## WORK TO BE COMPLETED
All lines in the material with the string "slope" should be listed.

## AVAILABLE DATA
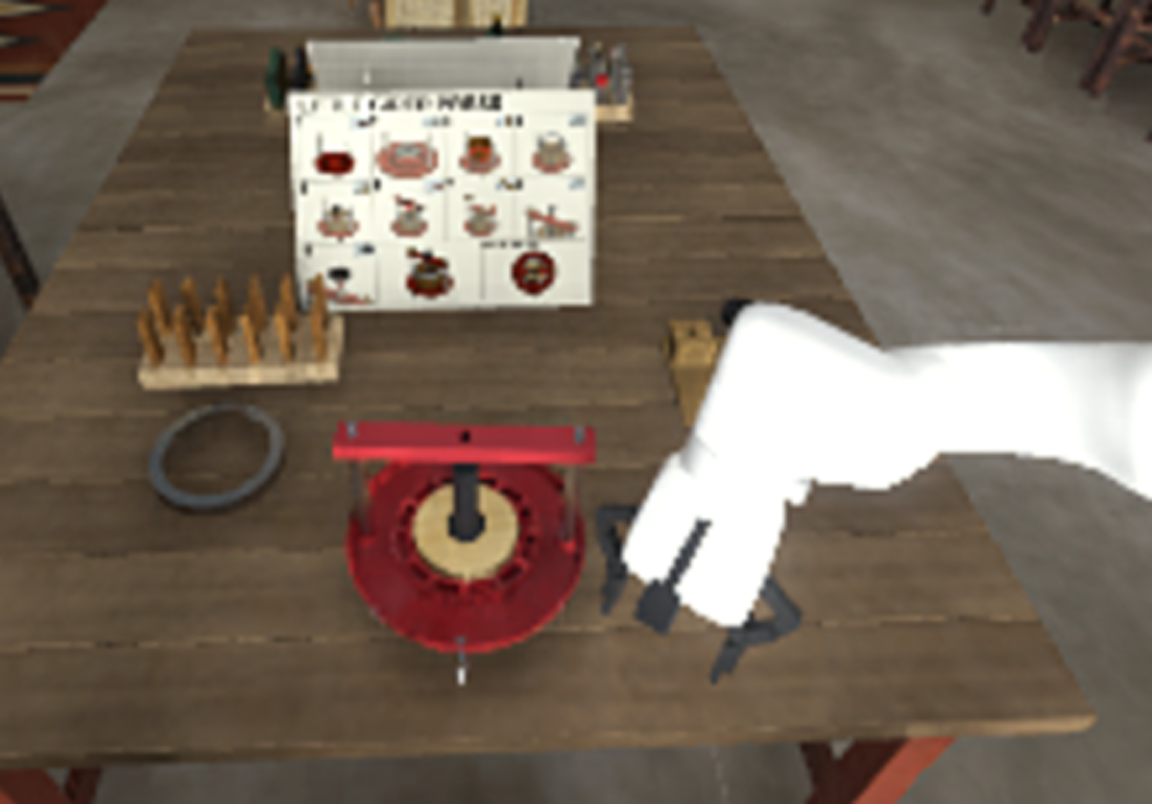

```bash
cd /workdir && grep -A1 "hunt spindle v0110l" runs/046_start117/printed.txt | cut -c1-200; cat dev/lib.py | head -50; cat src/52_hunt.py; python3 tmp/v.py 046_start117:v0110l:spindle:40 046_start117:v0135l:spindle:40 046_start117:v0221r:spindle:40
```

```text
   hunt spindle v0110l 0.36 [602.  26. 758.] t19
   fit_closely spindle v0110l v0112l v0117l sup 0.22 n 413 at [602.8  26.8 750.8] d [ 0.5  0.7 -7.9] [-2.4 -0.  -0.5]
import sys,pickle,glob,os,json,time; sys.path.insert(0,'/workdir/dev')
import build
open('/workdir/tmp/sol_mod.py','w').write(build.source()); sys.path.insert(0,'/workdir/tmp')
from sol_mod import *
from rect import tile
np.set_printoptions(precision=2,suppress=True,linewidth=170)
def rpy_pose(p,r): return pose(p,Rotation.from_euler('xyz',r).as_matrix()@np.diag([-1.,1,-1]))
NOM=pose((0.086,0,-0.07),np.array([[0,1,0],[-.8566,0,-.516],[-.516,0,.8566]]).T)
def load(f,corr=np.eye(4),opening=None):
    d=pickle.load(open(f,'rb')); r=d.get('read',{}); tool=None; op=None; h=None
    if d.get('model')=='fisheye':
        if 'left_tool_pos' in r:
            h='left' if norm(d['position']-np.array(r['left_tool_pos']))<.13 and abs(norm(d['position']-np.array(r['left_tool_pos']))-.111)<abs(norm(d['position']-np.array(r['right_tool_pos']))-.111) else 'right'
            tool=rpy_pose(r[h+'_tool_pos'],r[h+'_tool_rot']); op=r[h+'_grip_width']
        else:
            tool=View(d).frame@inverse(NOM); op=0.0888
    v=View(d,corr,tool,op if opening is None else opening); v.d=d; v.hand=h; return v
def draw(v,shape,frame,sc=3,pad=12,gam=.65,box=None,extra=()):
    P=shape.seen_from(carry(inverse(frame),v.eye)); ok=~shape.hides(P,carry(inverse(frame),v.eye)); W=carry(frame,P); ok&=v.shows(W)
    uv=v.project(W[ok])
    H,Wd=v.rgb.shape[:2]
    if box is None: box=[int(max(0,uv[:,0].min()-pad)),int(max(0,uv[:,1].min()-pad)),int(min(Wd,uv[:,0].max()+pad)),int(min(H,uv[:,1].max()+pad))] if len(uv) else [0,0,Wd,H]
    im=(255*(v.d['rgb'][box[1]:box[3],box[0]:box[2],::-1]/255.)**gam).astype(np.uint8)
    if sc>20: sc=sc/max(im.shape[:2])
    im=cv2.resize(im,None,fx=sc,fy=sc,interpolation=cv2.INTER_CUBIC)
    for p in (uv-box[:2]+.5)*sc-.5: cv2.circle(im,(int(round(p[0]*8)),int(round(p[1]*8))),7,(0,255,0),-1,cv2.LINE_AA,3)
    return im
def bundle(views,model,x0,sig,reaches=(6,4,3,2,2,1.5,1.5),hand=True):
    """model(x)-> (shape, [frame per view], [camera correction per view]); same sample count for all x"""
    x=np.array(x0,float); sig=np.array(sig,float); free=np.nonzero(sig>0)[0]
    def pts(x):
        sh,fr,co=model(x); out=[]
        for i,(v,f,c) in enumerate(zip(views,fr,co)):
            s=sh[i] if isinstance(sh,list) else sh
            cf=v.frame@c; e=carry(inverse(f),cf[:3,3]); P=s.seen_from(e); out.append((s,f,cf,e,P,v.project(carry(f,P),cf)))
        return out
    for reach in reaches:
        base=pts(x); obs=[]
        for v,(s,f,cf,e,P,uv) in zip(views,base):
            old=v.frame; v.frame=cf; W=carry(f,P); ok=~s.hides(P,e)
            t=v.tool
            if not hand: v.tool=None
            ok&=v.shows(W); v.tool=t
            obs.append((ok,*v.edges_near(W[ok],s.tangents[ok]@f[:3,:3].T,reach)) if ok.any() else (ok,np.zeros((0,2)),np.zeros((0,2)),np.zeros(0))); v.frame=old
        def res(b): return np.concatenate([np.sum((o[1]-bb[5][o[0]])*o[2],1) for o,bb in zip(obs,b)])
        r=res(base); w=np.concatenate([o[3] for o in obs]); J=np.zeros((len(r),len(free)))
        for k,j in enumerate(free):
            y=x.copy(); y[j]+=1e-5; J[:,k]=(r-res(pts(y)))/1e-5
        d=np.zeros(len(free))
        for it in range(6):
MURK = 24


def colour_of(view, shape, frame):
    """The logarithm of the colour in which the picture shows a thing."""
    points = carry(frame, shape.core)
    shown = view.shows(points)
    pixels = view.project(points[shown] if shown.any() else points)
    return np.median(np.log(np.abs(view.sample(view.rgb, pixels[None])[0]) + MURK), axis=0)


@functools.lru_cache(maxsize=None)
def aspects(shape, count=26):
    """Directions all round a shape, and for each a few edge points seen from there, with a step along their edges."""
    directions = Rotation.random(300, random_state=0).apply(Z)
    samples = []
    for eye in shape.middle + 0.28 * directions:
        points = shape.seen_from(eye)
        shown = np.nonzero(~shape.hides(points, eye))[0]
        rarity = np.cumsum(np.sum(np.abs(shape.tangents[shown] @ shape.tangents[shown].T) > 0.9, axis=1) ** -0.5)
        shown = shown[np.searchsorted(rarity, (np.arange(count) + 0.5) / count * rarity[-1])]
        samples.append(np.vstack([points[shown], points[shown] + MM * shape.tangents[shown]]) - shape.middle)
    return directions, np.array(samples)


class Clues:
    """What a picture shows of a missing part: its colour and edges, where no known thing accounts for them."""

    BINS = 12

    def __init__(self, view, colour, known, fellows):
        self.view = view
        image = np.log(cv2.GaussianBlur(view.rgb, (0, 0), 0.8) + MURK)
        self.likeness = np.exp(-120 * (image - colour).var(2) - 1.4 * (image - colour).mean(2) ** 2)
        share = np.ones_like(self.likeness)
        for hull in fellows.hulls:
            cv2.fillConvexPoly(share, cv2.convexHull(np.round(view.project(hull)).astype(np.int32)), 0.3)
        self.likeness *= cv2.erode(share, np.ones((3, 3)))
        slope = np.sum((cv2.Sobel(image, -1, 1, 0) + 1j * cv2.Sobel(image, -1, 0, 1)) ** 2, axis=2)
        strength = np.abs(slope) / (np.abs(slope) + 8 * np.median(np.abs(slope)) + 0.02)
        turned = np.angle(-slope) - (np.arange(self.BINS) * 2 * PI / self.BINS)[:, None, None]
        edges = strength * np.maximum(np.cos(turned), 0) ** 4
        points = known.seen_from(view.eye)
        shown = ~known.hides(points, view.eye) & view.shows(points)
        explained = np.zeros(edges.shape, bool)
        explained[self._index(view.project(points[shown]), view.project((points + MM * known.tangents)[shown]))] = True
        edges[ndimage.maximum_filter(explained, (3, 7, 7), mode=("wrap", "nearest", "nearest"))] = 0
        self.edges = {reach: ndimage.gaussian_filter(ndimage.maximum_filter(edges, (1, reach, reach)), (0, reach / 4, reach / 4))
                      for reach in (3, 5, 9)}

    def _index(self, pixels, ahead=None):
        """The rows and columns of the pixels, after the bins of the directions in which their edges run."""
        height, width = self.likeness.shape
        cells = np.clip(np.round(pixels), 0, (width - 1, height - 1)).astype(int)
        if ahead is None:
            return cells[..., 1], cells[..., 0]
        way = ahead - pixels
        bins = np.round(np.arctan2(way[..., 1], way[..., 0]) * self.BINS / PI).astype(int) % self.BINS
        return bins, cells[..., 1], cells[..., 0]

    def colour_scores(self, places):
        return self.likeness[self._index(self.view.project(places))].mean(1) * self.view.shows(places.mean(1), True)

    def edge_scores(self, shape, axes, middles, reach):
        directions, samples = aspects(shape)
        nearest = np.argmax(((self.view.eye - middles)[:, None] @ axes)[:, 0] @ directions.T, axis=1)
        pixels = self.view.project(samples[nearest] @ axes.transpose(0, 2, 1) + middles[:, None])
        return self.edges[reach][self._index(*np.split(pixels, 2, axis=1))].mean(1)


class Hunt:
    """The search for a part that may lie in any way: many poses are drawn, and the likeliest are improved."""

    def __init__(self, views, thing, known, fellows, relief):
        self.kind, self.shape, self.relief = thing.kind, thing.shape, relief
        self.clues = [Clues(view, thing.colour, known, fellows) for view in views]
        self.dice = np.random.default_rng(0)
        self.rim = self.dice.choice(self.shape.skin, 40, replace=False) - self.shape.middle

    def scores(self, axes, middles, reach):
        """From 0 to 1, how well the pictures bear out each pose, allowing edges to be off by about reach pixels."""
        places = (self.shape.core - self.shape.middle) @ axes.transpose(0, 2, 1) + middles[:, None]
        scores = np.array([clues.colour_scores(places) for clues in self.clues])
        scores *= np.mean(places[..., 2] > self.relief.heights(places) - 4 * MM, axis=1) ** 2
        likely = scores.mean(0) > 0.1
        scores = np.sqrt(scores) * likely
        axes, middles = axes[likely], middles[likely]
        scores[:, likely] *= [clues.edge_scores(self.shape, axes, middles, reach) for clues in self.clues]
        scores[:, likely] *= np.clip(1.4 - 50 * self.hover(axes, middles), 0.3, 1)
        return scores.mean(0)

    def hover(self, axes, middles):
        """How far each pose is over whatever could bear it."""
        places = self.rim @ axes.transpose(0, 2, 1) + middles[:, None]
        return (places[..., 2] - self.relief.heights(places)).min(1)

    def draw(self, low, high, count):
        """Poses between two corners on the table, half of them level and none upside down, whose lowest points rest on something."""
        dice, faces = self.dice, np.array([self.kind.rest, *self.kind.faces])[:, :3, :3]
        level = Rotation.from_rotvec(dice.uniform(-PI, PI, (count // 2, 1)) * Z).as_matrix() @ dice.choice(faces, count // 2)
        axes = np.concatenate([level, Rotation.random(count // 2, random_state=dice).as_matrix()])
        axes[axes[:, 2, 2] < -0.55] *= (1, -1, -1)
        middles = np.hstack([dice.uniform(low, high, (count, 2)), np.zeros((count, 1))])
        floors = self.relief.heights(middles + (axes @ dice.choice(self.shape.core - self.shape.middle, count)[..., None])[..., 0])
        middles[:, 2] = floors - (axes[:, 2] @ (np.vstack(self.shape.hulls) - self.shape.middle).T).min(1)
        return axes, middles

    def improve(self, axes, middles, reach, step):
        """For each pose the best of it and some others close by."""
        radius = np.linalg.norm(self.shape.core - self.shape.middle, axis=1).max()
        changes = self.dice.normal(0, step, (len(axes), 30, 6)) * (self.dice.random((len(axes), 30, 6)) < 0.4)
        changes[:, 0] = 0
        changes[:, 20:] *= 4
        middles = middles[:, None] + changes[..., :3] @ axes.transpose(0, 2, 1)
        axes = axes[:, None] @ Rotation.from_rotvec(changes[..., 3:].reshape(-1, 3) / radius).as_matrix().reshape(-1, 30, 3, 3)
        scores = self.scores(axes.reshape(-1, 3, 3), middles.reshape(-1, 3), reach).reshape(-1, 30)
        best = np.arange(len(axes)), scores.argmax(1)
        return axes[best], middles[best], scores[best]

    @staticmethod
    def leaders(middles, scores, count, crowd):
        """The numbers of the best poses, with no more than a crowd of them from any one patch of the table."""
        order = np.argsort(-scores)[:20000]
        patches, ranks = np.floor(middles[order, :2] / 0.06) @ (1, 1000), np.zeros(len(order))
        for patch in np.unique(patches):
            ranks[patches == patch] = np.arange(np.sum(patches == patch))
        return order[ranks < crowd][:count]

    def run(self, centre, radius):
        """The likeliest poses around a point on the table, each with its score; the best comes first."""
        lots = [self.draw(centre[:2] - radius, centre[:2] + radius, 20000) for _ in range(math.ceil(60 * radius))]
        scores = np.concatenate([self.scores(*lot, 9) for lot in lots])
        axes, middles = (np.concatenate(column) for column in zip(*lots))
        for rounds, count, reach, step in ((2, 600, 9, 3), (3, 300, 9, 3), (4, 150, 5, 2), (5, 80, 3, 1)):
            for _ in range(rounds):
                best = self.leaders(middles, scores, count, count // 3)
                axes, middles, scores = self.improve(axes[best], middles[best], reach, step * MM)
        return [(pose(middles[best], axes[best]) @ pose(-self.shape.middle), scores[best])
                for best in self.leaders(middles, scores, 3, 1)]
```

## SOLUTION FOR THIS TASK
        slope = np.sum((cv2.Sobel(image, -1, 1, 0) + 1j * cv2.Sobel(image, -1, 0, 1)) ** 2, axis=2)
        strength = np.abs(slope) / (np.abs(slope) + 8 * np.median(np.abs(slope)) + 0.02)
        turned = np.angle(-slope) - (np.arange(self.BINS) * 2 * PI / self.BINS)[:, None, None]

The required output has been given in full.